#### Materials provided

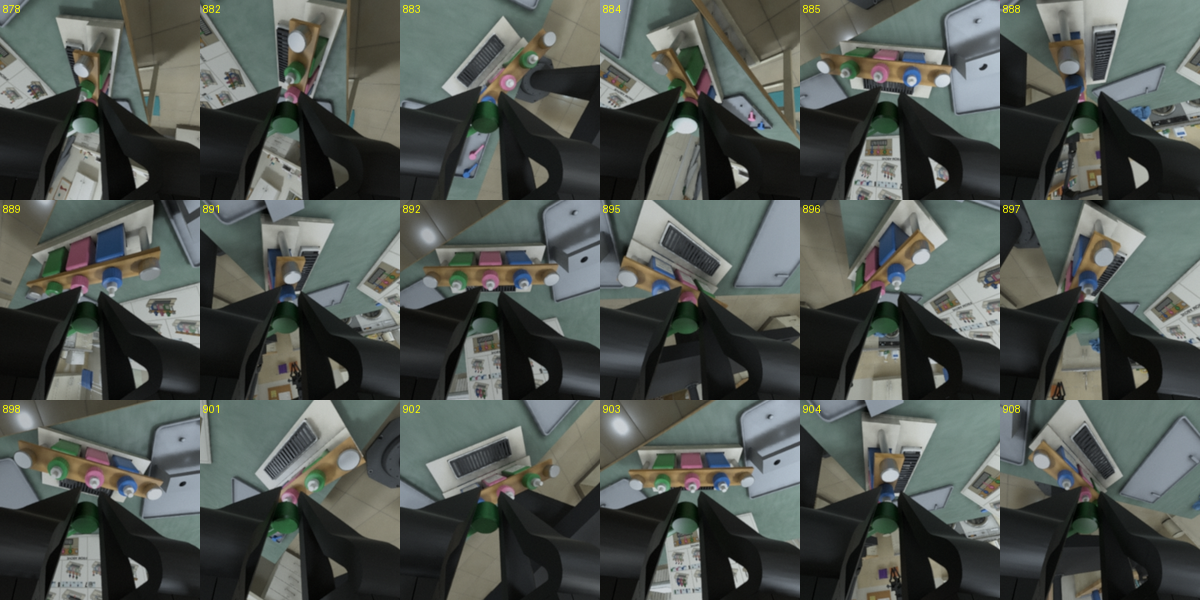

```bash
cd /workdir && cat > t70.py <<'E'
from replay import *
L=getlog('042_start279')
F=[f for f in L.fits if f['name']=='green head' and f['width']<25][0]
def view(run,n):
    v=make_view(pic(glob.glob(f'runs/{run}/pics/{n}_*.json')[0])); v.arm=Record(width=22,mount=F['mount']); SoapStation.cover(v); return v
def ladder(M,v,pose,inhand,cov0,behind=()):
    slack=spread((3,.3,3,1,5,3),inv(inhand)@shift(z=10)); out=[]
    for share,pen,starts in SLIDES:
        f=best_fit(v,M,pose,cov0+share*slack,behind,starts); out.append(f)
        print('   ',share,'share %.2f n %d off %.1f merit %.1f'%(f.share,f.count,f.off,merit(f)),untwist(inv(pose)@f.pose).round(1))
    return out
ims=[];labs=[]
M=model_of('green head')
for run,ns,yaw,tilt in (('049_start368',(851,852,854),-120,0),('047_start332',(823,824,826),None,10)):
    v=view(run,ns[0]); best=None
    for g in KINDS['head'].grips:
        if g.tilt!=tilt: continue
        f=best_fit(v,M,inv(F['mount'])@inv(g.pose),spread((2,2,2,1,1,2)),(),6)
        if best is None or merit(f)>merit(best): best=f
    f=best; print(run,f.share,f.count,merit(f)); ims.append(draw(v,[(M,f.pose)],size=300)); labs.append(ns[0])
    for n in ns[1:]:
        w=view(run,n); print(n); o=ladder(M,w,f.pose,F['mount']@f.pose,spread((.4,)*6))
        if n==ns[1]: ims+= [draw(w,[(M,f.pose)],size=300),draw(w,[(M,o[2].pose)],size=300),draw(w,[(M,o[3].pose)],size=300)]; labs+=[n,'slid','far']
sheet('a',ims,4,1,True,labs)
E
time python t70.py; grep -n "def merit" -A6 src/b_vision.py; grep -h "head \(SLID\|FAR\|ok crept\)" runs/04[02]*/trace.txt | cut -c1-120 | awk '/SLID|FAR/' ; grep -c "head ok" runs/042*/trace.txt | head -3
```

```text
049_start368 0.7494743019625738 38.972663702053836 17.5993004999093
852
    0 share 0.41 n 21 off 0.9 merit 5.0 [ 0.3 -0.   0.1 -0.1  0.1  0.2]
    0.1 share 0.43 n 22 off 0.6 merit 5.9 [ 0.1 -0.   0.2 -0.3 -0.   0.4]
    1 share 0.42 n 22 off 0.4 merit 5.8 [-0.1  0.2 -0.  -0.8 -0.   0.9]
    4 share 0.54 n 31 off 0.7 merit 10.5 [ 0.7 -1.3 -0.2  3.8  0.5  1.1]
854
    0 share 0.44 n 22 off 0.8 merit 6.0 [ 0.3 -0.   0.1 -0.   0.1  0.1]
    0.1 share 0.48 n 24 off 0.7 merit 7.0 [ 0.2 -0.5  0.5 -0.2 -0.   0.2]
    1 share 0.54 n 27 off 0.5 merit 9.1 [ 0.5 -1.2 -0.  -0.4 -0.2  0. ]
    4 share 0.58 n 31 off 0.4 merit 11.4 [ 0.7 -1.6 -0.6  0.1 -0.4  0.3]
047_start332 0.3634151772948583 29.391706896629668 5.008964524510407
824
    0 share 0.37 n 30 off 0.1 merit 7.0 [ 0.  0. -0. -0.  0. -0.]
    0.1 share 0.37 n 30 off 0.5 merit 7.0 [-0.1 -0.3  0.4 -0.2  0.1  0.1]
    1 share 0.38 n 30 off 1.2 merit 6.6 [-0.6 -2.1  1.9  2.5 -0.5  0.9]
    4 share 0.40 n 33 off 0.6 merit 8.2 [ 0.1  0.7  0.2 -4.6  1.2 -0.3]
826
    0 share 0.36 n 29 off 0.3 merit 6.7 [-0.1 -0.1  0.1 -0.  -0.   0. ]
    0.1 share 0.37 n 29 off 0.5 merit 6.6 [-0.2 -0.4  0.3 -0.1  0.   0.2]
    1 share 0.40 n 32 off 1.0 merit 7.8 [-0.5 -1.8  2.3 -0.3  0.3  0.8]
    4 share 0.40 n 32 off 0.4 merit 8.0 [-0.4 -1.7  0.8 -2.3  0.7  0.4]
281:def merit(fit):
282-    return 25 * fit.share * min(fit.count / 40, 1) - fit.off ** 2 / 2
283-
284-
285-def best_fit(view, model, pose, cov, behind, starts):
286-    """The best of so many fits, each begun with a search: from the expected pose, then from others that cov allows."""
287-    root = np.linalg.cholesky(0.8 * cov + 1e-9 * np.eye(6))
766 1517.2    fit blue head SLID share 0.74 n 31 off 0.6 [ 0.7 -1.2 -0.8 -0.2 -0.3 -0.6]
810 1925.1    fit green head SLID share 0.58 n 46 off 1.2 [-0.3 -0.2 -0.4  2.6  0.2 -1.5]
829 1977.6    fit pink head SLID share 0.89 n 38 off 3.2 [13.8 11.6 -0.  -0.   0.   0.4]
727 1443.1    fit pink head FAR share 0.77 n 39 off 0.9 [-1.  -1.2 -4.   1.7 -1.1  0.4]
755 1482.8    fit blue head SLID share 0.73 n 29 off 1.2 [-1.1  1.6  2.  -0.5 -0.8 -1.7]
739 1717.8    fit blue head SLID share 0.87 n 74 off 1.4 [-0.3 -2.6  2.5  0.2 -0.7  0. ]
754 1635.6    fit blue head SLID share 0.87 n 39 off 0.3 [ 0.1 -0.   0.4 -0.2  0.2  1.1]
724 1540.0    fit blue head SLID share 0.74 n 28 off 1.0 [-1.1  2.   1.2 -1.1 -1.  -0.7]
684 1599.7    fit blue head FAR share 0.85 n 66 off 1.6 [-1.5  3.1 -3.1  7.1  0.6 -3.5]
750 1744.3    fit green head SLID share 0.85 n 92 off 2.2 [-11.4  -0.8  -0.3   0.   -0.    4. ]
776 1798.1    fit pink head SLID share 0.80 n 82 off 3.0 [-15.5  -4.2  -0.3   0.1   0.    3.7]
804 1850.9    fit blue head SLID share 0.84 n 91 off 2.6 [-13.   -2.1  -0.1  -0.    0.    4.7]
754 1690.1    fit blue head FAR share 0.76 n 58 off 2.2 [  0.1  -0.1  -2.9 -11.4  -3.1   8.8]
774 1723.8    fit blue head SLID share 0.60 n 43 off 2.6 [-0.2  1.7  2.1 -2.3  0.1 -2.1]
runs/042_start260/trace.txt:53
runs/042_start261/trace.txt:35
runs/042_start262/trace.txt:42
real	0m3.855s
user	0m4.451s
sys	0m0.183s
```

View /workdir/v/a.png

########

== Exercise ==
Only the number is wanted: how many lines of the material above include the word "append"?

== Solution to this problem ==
2